A prefeitura justificou que “as receitas e despesas municipais não são lineares ao longo do ano, sendo as receitas mais presentes no primeiro semestre, devido principalmente ao recebimento à vista do IPTU e de parcela do IPVA transferida pelo Estado, ao passo que as despesas são mais fortes no segundo semestre, em parte como efeito do 13º salário e da maior despesa com programação de férias”, em nota encaminhada pela Secretaria Municipal da Fazenda. “Sendo assim, é normal o caixa municipal se elevar no primeiro semestre do ano para, contudo, ser integralmente utilizado ao longo do segundo semestre”, completou.

No entanto, os dados de arrecadação dos últimos três anos desmentem a afirmação da secretaria. A arrecadação de 2016, último ano da gestão de Fernando Haddad (PT) manteve-se estável até o final do ano, diferentemente do que diz a gestão Doria, que a arrecadação tende a cair no final do ano. Com exceção de fevereiro, quando a o montante arrecadado foi 9,49% do total esperado para o ano, nos outros meses o percentual ficou entre 6,4% e 7,8%, sem mudanças significativas entre o início, o meio e o final do ano.

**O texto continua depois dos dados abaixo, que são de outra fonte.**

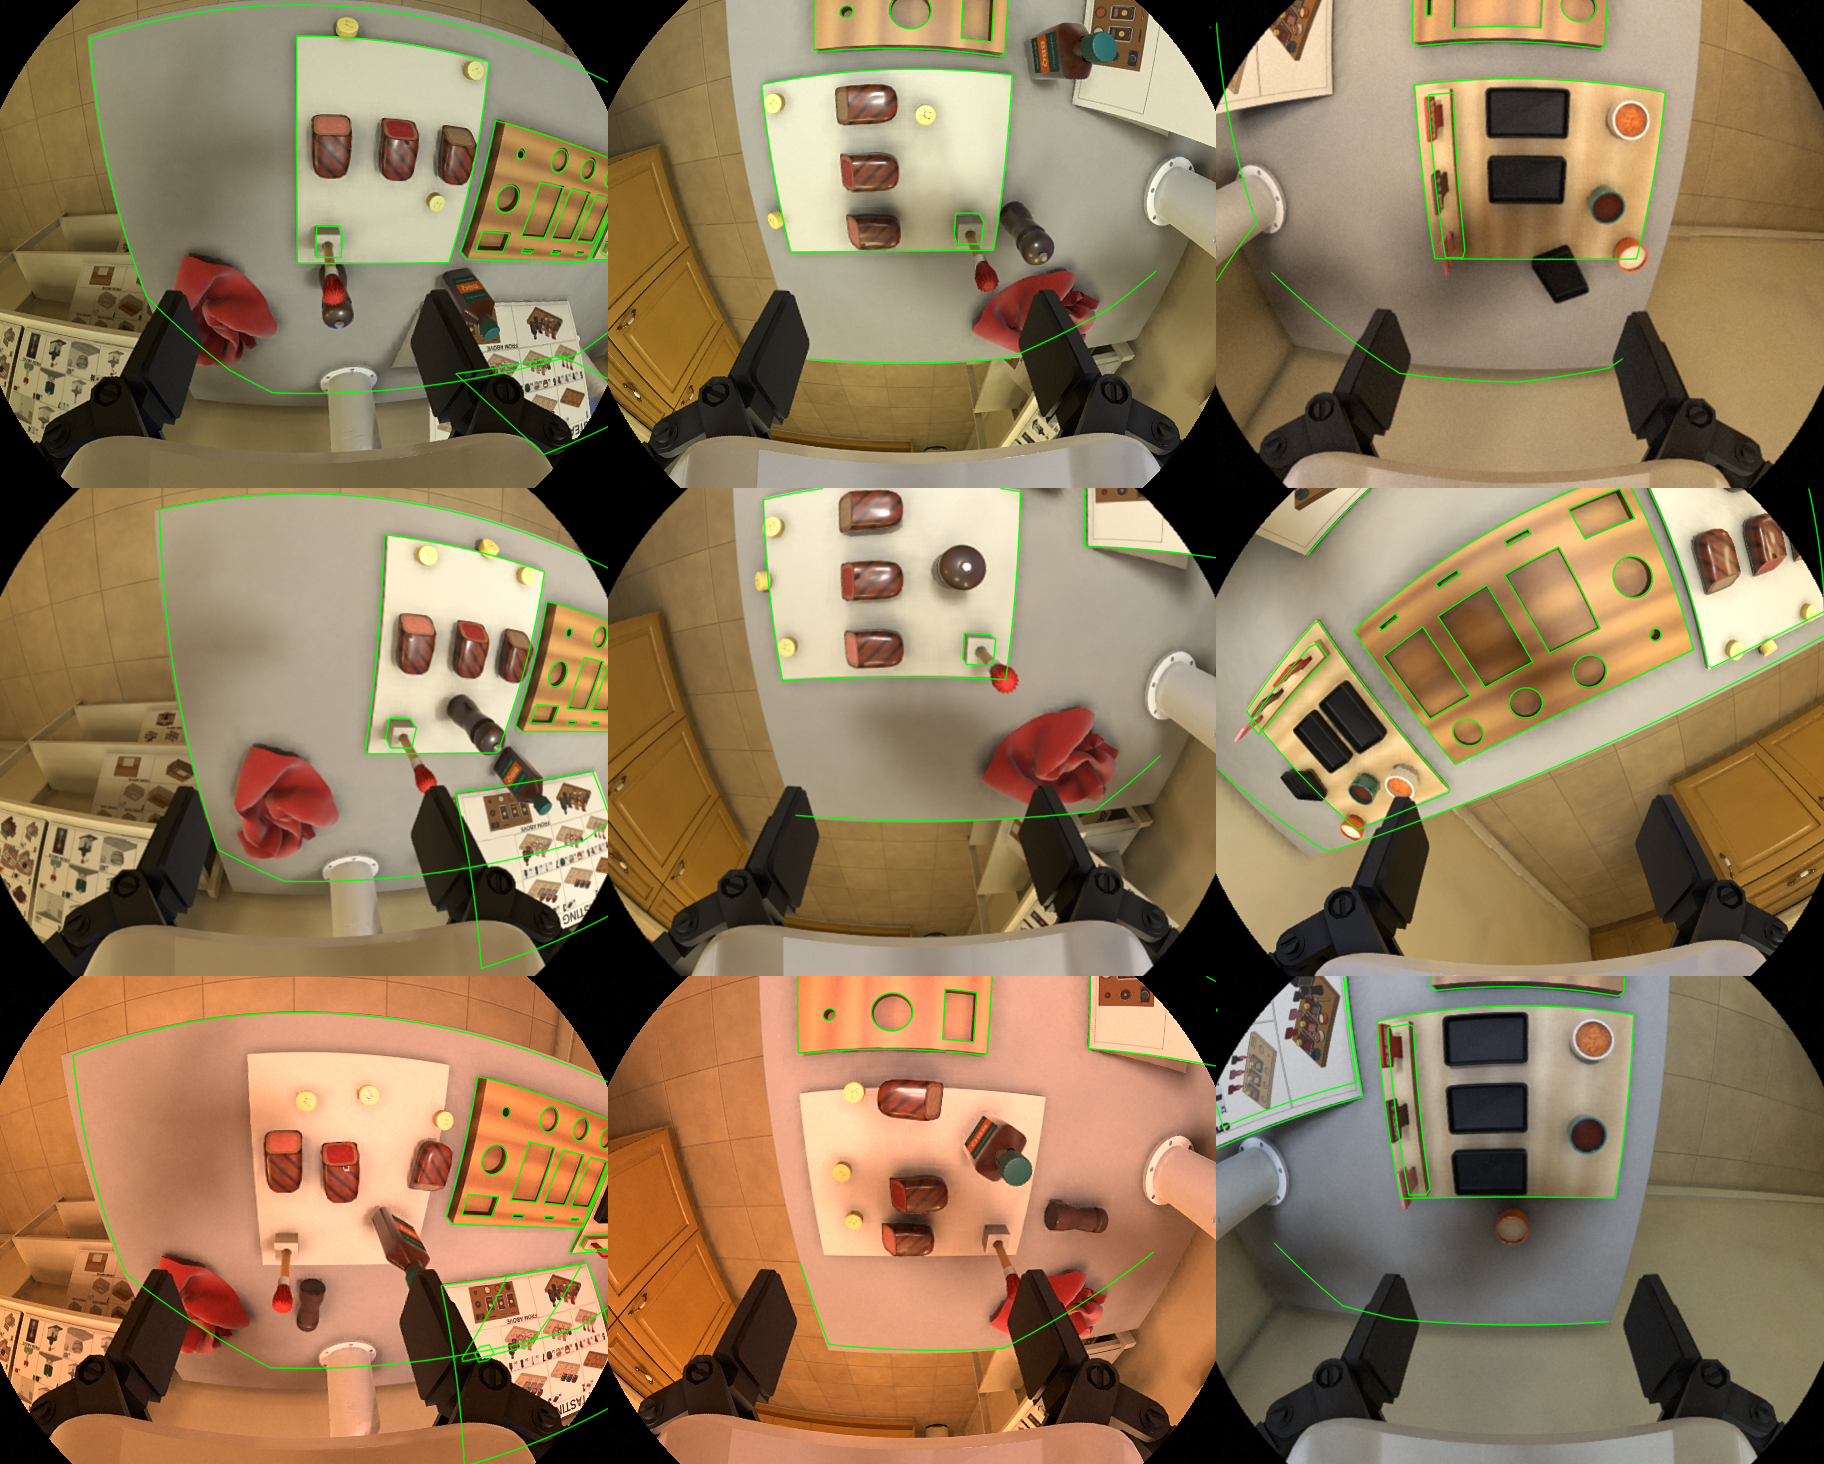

Média semelhante à de 2015, que teve forte avanço em dezembro, com 13,07% do total anual esperado. Em 2014, ano que teve o pior resultado orçamentário da gestão Haddad, os números mantiveram praticamente a mesma média, com percentuais mais baixos.

A Secretaria da Fazenda também argumentou que “nem todos os recursos do município têm aplicação livre”. “A maioria é vinculada por lei à aplicação em setores específicos, o que é o caso dos recursos pertencentes aos fundos municipais e aos integrantes das operações urbanas consorciadas. Excluindo-se esses recursos, verifica-se que o caixa do município disponível para o custeio das suas despesas ordinárias é muito inferior ao apontado. O caixa atual é levemente inferior à média do caixa disponível observado nos últimos anos, neste período do ano”. No entanto, a gestão não apresentou nenhum dado que comprovasse a última informação.